OSHA Provides Additional Respirable Crystalline Silica Resources


With OSHA set to increase enforcement of the respirable crystalline silica standard this year, hardscape contractors need to educate themselves and the workers about the regulation and the risks.

Effective September 23, 2017, construction employers are required to comply with all requirements of the standard. OSHA has created a website that provides useful information about silica and the standard (https://www.osha.gov/dsg/topics/silicacrystalline) with additional focused information for the construction industry (https://www.osha.gov/dsg/topics/silicacrystalline/construction.html).

ICPI encourages you to visit this website and review the information to make informed decisions about limiting workers exposure to silica.

The regulation can be summarized as the following seven requirements:

  1. Limiting workers exposure to respirable crystalline silica;
  2. Establishing and implementing a written exposure control plan;
  3. Designate a competent person to implement the written exposure control plan;
  4. Restrict housekeeping practices that expose workers to silica, such as use of compressed air and dry sweeping, where effective, safe alternatives are available;
  5. Offer medical exams—including chest X-rays and lung function tests—every three years for workers who are required by the standard to wear a respirator for 30 or more days per year;
  6. Train workers on the health effects of silica exposure, workplace tasks that can expose them to silica, and ways to limit exposure; and
  7. Keep records of workers’ silica exposure and medical exams.

An employer has two options when addressing the first requirement, to limit workers exposure to respirable crystalline silica.

  1. Implement the Engineering and Work Practice control methods for the 18 different activities described in Table 1 of the standard, or
  2. Utilize Alternative Exposure Control Methods which requires,
    1. Determine the amount of silica that workers are exposed to if it is, or may reasonably be expected to be, at or above the action level of 25 μg/m3 (micrograms of silica per cubic meter of air), averaged over an 8-hour day;
    2. Protect workers from respirable crystalline silica exposures above the permissible exposure level (PEL) of 50 μg/m3, averaged over an 8-hour day;
    3. Use dust controls and safer work methods to protect workers from silica exposures above the PEL; and
    4. Provide respirators to workers when dust controls and safer work methods cannot limit exposures to the PEL.

The easier solution is to implement the Engineering and Work Practice control methods identified in Table 1. OSHA has developed several Fact Sheets and Videos to help employers to implement exposure control plans that meet the requirements of Table 1 activities. Of the tasks/equipment combinations listed in Table 1, the two that are most relevant to the hardscape industry are:

The directions in Table 1 for both Stationary Masonry Saws and Handheld Power Saws require water to be applied to the blade and material being cut to suppress the creation of dust. Unfortunately, using water to cut concrete pavers will create a slurry, which will stain the pavement surface, if not cleaned off immediately. Also, applying water to cut pavers in place with a handheld power saw will apply water to the uncompacted bedding sand, causing it to be displaced and making the initial paver compaction completely ineffective. This will lead to installations that do not meet industry standards.
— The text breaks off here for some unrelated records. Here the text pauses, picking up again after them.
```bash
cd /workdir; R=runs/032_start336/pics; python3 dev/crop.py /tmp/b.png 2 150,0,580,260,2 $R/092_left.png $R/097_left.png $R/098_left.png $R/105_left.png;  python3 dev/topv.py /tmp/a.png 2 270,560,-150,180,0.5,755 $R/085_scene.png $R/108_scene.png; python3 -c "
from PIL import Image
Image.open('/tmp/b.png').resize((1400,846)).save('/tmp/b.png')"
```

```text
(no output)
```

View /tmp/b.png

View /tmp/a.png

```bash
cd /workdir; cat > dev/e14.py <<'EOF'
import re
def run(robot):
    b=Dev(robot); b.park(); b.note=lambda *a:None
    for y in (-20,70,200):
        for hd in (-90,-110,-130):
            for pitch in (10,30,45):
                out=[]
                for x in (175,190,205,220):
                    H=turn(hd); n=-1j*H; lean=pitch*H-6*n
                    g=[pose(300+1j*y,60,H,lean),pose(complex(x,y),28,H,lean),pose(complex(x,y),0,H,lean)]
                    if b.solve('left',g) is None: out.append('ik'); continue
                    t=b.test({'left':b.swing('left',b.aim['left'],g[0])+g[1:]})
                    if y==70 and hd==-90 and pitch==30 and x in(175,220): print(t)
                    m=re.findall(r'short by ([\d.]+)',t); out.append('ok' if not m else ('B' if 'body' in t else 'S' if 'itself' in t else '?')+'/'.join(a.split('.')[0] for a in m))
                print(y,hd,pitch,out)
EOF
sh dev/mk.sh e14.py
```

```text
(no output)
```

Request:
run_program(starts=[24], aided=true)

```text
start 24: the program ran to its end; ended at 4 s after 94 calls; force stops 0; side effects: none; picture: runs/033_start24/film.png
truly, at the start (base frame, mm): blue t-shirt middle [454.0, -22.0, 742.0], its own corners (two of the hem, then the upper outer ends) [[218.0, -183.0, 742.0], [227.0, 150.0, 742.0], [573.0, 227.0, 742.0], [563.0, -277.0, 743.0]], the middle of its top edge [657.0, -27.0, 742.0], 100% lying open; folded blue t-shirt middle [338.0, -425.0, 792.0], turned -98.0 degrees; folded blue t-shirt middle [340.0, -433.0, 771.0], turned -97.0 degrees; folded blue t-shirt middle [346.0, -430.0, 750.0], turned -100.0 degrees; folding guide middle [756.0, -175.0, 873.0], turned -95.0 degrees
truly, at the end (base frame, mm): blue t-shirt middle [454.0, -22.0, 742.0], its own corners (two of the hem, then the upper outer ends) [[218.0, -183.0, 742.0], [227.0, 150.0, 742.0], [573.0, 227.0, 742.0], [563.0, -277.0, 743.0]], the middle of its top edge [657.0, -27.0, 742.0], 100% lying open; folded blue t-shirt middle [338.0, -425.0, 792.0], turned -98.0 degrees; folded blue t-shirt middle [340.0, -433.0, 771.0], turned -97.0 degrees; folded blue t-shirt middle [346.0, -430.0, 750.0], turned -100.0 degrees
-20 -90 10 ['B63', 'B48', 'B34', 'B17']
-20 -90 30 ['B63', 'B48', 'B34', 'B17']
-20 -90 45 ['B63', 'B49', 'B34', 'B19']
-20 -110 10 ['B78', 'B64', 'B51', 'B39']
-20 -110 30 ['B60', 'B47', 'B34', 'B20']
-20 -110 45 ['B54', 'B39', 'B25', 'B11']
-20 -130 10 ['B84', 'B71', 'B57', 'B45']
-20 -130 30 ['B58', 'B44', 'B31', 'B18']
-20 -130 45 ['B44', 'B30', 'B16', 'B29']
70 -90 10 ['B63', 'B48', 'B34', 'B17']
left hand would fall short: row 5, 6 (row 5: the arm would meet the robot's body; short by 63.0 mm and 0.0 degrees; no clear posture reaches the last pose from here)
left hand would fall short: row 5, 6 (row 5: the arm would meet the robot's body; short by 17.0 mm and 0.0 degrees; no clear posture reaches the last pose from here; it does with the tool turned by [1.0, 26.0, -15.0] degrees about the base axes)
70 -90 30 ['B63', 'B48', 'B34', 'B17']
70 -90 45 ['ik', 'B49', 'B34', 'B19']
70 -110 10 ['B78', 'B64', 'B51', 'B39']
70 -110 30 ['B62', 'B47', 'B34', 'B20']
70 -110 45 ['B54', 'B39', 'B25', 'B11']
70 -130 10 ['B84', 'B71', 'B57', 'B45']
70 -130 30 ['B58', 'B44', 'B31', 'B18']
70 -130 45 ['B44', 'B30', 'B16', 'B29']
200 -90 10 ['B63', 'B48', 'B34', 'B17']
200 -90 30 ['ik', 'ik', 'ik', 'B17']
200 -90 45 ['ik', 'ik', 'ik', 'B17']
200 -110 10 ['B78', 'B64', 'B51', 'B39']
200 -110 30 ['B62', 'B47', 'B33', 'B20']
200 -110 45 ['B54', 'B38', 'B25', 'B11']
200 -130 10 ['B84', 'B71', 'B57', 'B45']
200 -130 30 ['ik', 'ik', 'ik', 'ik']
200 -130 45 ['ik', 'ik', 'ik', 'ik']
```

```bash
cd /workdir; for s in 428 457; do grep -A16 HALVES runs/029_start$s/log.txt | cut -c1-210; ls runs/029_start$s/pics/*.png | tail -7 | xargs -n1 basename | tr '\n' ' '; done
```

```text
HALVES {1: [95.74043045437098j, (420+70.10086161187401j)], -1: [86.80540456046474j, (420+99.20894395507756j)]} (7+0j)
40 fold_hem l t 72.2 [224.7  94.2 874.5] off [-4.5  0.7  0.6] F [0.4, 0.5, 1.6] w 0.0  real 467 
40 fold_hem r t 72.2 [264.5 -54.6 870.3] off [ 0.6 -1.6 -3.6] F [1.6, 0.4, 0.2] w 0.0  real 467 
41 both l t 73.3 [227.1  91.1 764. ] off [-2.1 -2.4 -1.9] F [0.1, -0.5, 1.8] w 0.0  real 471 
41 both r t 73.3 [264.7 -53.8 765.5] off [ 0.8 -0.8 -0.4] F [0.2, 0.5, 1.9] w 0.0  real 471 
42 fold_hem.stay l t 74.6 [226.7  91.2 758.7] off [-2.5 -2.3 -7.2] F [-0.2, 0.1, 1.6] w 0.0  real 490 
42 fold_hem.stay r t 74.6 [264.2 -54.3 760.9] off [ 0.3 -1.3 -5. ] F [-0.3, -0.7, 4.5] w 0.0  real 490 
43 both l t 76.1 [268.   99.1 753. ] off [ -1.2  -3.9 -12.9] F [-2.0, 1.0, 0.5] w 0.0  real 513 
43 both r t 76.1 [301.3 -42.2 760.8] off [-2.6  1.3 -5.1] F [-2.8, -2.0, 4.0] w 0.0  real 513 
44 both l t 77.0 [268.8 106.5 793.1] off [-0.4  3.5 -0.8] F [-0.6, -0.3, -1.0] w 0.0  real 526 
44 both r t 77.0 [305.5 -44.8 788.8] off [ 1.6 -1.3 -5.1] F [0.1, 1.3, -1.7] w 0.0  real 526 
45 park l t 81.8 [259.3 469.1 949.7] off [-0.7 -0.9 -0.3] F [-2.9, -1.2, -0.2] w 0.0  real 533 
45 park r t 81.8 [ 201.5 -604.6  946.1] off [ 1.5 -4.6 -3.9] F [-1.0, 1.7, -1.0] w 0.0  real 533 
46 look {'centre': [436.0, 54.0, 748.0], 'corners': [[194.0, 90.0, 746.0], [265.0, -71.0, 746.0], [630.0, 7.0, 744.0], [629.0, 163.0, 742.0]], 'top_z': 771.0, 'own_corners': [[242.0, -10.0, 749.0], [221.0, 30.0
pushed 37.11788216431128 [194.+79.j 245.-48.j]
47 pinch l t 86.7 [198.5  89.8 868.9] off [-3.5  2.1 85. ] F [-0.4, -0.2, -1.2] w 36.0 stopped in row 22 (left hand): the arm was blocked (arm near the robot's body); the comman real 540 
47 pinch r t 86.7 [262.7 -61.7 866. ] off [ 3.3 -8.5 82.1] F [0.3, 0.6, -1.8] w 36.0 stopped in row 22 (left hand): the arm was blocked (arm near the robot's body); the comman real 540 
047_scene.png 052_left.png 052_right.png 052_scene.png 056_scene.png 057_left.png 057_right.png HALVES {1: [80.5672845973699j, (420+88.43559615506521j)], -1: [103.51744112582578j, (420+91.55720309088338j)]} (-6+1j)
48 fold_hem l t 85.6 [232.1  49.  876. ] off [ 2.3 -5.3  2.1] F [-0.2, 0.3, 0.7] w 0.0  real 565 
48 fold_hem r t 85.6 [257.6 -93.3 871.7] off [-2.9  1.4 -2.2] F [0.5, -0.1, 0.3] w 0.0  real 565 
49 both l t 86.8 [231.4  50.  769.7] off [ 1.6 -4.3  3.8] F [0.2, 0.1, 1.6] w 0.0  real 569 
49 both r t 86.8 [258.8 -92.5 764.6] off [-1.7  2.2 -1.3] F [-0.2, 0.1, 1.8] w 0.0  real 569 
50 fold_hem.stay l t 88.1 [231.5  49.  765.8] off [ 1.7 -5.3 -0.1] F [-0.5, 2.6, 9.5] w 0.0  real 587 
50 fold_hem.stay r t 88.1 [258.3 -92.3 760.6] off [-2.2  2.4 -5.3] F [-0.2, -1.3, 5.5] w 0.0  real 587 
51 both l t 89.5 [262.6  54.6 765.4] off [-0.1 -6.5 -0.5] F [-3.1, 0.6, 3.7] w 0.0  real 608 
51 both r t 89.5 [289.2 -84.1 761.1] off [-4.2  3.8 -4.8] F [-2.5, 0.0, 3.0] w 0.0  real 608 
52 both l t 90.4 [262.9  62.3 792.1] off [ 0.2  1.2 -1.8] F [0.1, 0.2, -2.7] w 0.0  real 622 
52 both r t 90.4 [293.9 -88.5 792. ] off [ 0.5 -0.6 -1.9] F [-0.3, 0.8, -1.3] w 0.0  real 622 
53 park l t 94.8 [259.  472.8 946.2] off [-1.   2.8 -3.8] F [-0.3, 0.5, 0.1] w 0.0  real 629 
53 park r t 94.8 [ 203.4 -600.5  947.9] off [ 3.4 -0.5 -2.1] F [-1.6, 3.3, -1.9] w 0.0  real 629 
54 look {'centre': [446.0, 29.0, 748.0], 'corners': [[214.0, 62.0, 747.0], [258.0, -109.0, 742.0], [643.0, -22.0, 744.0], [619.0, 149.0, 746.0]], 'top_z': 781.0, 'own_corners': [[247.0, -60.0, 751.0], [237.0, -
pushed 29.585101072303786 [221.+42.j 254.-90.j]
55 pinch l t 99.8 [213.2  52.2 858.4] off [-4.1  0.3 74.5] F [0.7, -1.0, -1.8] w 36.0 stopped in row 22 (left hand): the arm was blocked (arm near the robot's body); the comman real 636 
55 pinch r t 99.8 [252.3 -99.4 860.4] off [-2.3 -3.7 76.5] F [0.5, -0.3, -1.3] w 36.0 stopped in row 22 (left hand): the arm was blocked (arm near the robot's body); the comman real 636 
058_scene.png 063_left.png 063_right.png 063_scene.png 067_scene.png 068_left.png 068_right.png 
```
For now, it appears hardscape contractors will need to utilize the alternative exposure control methods which means monitoring workers exposure to respirable crystalline silica.

The technology that seems the most promising is concrete saws with integrated vacuum systems to collect any dust created including the respirable crystalline silica. ICPI encourages hardscape contractors to investigate these systems to see if they suit your requirements and can be implemented in your construction procedures. ICPI, along with several other construction industries, continue to discuss the inclusion of concrete saws with integrated dust collection systems into a future update of Table 1.